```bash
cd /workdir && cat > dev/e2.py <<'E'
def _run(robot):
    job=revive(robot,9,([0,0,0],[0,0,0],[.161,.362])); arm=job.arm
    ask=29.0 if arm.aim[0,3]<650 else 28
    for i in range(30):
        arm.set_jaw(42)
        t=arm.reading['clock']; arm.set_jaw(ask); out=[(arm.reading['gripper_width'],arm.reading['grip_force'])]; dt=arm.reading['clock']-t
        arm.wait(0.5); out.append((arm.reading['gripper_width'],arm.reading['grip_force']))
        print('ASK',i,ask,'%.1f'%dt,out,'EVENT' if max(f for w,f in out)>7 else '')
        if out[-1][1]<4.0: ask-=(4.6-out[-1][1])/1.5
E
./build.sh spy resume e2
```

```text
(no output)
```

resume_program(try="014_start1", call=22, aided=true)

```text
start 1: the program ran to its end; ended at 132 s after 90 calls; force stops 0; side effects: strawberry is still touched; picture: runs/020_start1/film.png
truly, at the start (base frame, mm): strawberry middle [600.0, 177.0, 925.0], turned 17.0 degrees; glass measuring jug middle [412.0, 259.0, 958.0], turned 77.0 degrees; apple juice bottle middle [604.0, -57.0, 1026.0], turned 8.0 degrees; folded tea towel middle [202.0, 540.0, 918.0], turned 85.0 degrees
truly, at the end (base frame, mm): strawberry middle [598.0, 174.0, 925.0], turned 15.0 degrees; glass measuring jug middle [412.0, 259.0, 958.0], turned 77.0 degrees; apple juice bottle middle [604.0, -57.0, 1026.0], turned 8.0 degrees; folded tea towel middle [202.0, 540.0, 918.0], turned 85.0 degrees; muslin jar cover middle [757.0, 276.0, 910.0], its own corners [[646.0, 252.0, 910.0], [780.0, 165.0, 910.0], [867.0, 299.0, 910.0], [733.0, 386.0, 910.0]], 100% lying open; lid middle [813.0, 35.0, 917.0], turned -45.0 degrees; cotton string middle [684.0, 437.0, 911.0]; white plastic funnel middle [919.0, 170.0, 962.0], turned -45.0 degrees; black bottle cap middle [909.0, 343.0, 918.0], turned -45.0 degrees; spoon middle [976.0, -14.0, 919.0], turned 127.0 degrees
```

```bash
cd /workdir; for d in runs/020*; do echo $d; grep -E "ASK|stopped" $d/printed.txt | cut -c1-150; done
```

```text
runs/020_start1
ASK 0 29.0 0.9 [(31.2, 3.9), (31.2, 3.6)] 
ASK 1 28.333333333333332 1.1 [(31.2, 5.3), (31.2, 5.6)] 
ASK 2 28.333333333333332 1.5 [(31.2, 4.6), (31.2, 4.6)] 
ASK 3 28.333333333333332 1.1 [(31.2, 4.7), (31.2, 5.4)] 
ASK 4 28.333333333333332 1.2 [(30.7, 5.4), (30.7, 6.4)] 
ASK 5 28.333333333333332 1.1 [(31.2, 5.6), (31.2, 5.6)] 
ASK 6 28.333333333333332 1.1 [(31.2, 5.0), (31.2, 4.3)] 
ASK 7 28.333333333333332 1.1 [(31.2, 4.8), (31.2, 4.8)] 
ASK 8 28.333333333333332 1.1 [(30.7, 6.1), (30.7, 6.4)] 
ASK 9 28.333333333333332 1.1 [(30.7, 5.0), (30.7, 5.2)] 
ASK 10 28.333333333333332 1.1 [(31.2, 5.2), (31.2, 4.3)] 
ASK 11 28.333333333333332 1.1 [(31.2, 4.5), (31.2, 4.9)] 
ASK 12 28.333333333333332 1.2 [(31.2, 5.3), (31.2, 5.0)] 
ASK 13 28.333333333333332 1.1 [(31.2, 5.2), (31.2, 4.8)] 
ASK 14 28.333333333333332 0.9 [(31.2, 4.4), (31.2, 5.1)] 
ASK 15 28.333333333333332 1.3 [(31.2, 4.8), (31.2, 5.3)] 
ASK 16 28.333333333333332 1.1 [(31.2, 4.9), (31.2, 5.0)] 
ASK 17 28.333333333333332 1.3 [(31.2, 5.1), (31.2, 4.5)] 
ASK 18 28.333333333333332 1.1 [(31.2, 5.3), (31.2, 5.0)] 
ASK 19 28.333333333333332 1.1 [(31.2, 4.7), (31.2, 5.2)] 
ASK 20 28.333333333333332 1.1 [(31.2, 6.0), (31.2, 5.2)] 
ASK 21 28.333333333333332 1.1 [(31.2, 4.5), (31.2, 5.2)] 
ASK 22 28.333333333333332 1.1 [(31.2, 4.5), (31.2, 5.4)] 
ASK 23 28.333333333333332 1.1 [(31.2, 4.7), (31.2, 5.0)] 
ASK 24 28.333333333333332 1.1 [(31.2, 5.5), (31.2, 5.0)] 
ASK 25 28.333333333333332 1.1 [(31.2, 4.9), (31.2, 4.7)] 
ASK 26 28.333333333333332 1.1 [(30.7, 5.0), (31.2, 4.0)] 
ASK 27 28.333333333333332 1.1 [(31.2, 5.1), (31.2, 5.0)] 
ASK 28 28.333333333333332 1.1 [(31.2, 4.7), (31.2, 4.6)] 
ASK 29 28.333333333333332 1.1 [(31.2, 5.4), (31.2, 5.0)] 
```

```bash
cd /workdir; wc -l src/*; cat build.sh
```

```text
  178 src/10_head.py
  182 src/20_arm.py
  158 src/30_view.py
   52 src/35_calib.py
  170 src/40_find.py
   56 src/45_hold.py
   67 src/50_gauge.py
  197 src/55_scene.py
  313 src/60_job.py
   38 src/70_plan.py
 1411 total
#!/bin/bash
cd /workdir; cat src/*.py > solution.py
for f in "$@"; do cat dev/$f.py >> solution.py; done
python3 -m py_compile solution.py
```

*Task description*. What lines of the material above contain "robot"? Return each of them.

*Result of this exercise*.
def _run(robot):
    job=revive(robot,9,([0,0,0],[0,0,0],[.161,.362])); arm=job.arm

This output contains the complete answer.